15. This submission of Sri Kushal Kant, learned counsel for the bank cannot be accepted. The company had been wound up and the official liquidator had been appointed. The official liquidator had filed Report No. 301 of 2002 before the company judge with a prayer that he may be allowed to disburse Rs. 78,16,428.42 to the bank towards full and final settlement of the claim of the bank submitted before the official liquidator. The bank had filed an application supported by an affidavit of the branch manager that the report of the official liquidator may be accepted and the official liquidator may be directed to disburse Rs. 78,16,428.42 to the bank towards full and final settlement of the claim of the bank before the official liquidator. The company judge accepted the report and passed an order that since the bank had agreed to accept the said amount towards full and final settlement of the claim, the official liquidator shall make the amount. This amount was subsequently paid by the official liquidator to the bank. It cannot, therefore, be urged by the bank that in view of section 134 of the Indian Contract Act, 1872, the surety is not discharged. The official liquidator had stepped into the shoes of the company when it was wound up. The decision in the case of United Bank of India (supra), relied upon by learned counsel for the bank is not applicable to the facts of the present case.

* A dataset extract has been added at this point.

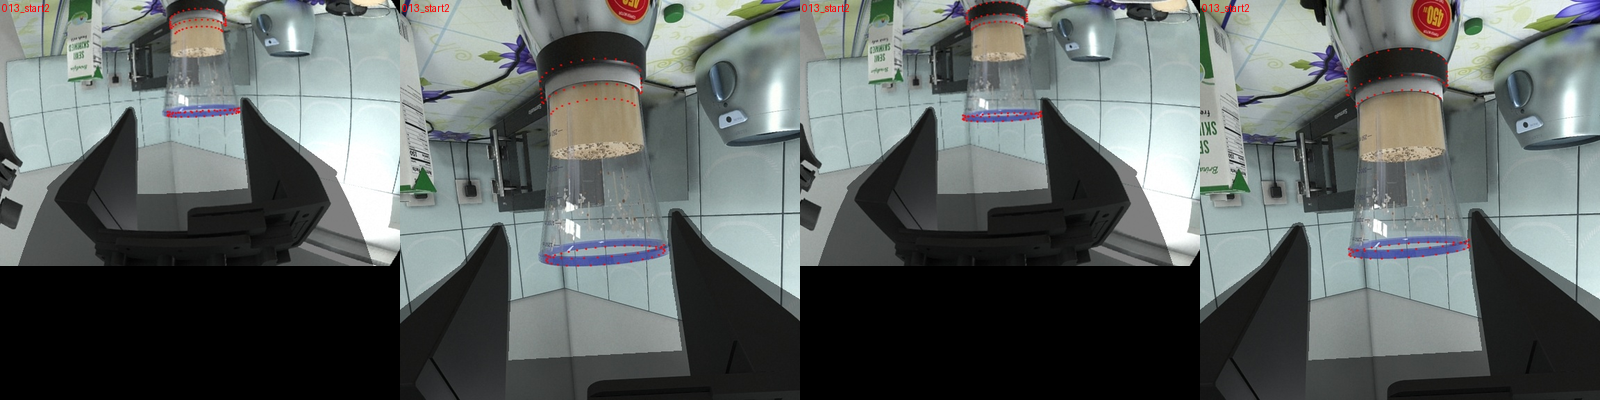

16. The second submission of learned counsel for the bank that discharge of the principal borrower by operation of the bankruptcy law will not discharge the guarantors is also without any force and needs to be rejected. The bank had accepted the amount towards full and final settlement of its claim submitted before the company judge and the principal borrower did not stand discharged because of operation of law. The decision of the Supreme Court in Maharashtra State Electricity Board (supra), therefore, does not help the petitioner-bank. On the other hand, the submission of Sri R.P. Agarwal, learned counsel for the respondents that the liability of the surety gets automatically terminated when liability of principal debtor is extinguished, deserves to be accepted.

17. Thus, there is no merit in any of the contention advanced by learned counsel for the bank.

18. What further needs to be noticed in this case is that the bank, which in all fairness should have restrained itself from pursuing the application filed before the Tribunal which was numbered as T.A. No. 1415 of 2000 once it had agreed to accept Rs. 78,16,428.42 towards full and final settlement of the claim submitted by it before the official liquidator, not only pursued the application but has also filed these petitions to challenge the order passed by the Appellate Tribunal. Though the order passed by the company judge on July 2, 2003, has been enclosed, but the filing of the application and the affidavit by the branch manager has not been disclosed in the writ petition and nor these documents have been enclosed with the writ petitions. It is, therefore, clearly a case where exemplary costs should be imposed upon the bank for unnecessarily pursuing the matter and are, accordingly, imposed.

19. The two writ petitions are, accordingly, dismissed with costs of Rs. 25,000 in each of the petition.